The cross-functional product team is the most effective and efficient unit for delivering digital products. How does the new world of generative AI impact the product team? Read on to find out.
4 min read
By Runar Ovesen Hjerpbakk
December 14, 2023
Cross-functional product teams bring together professionals with diverse skill sets such as engineering, design, product management, and data science. This amalgamation of skills fosters a holistic approach to product development, encouraging innovative solutions and faster problem-solving.
Generative AI, like Large Language Models (LLMs), has exploded in both use and usefulness this past year. Tools such as GitHub Copilot and ChatGPT, with the ability to create content, solve complex problems, and automate tasks, are set to revolutionize how our teams operate. From designing user interfaces to predicting market trends, generative AI tools are not just assistants but active contributors in the creative process—a shift allowing for less busywork, as routine tasks can be completed more efficiently with AI help.
Generative AI can significantly enhance creativity within product teams. For example, AI-driven design tools can generate multiple design options, enabling designers to explore creative avenues they might not have considered. Similarly, AI-powered data analysis can unveil insights that drive more informed decision-making.
Despite its benefits, integrating generative AI into cross-functional teams is not without challenges. Teams must navigate issues related to data privacy, ethical AI use, and maintaining a balance between human creativity and AI efficiency.
As generative AI continues to evolve, its impact on cross-functional product teams will only grow. Teams that effectively integrate these technologies will find themselves at the forefront of innovation in digital product development.
AI can do the thunking; humans can do the thinking. Increase your productivity, automate more advanced menial tasks, and use the freed-up time to improve yourself, your team, and your product.
Users' experiences with AI-enhanced products like Lightroom, Notion, or even Snapchat put new pressure on teams wanting to deliver top-notch UX experiences. But for most teams, simply putting an LLM in the front end and calling it a day is not enough. Even though access to AI is only an API call away, they excel at giving plausible examples, not necessarily the correct answer to user requests.
So don't just embed GPT and pine for the fjords. Understand your user's jobs to be done and use AI to actually improve their experiences with your product. Today's tools are good at summarizing qualitative information, understanding user input, and generating funny images and avatars. But what is unique about the experience of your product in the context of your user base?
Find an answer to that question, either as a golden use case enabling new features that confer a long-term advantage, or improve your table stakes features to enhance your users' efficiency within your product. Iteration, as always, is key, so move fast, run experiments, and understand the effects these have on your users.
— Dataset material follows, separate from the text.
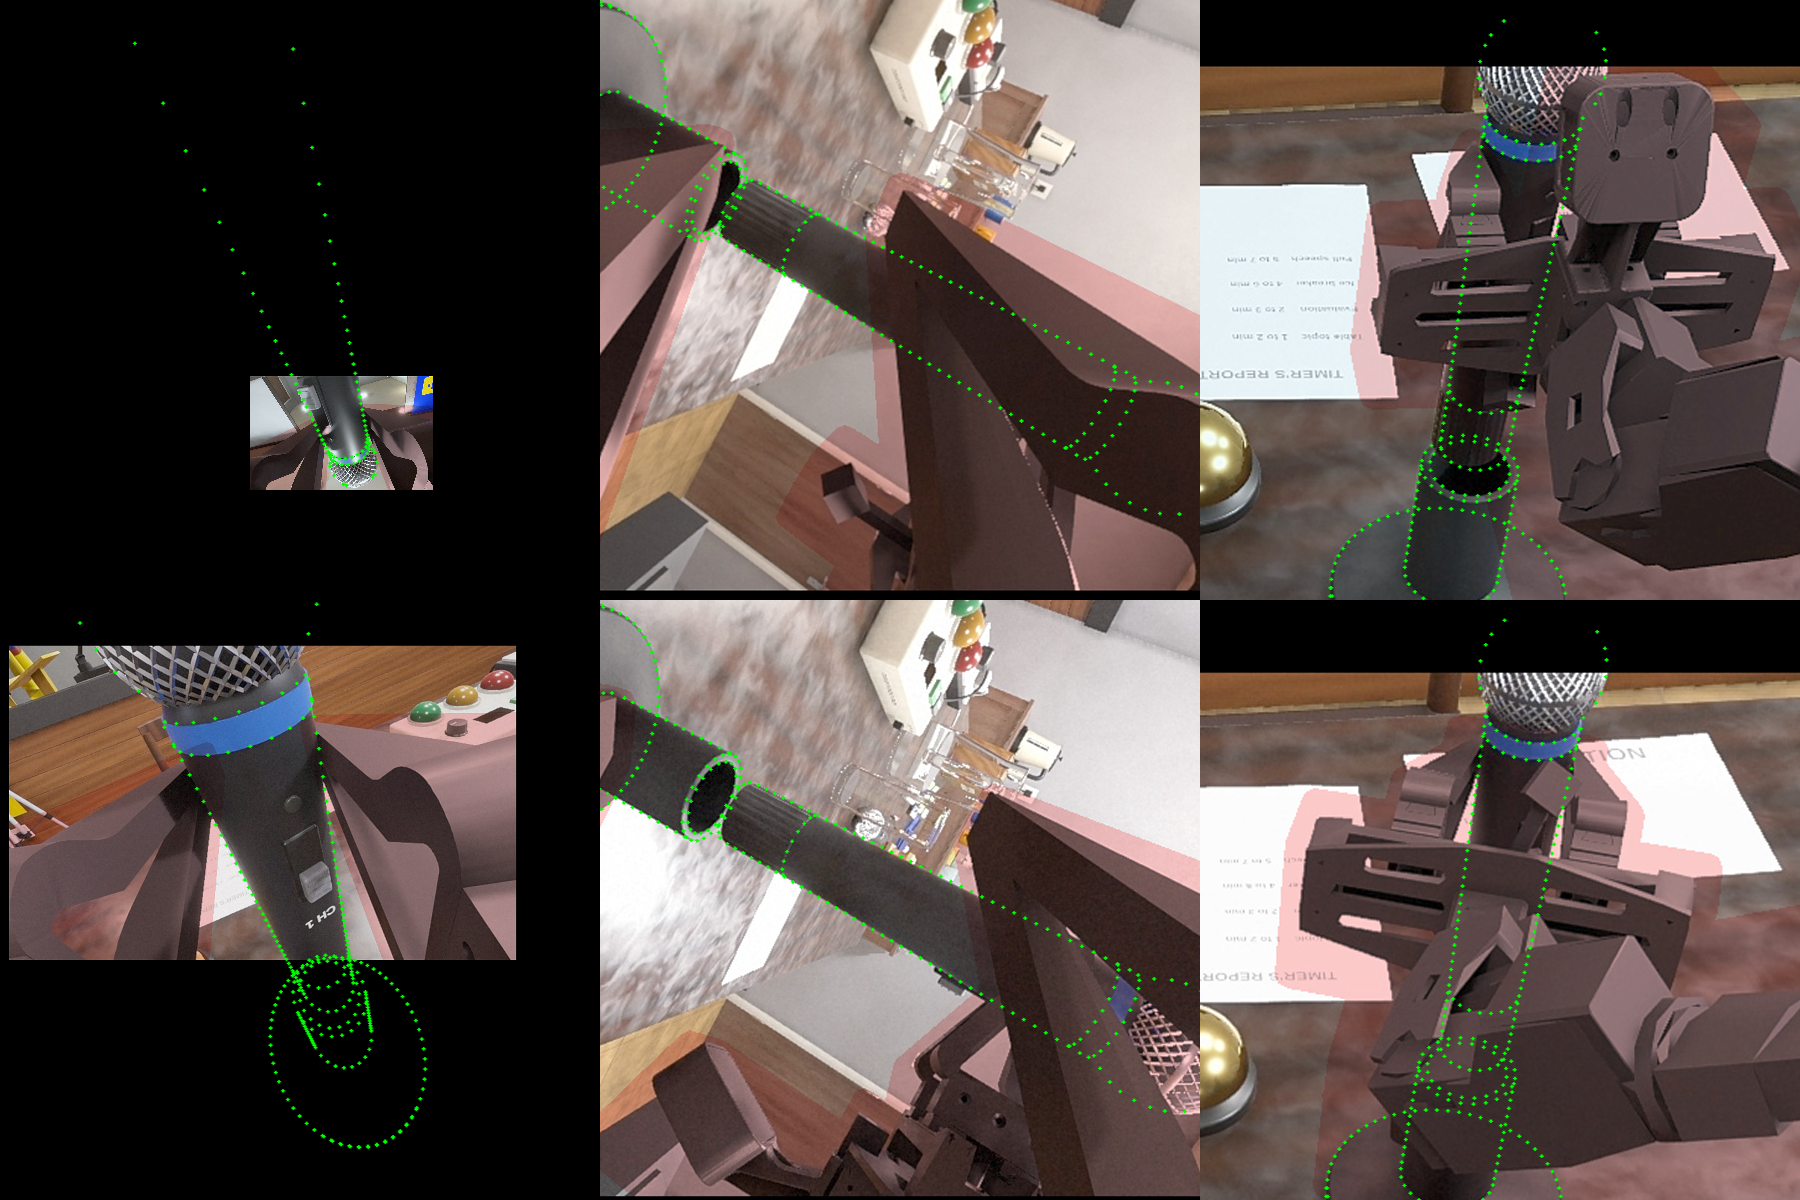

If your company has an AI strategy (as it should), use that to guide you. If not, this simple hierarchy of steps might be useful:
Learn as you go along, and don't forget about the fundamentals of digital product development. Focus on your users' pain points and your golden use cases. And, if you're good, leverage first-party data as your moat.
To summarize, in the hands of a skilled team, AI tools can be huge productivity boosters, and the time for experimenting with them is now! Generative AI is to products as salt is to food. Every dish needs some, but additional spice is most of the time needed (except for in traditional Norwegian cuisine).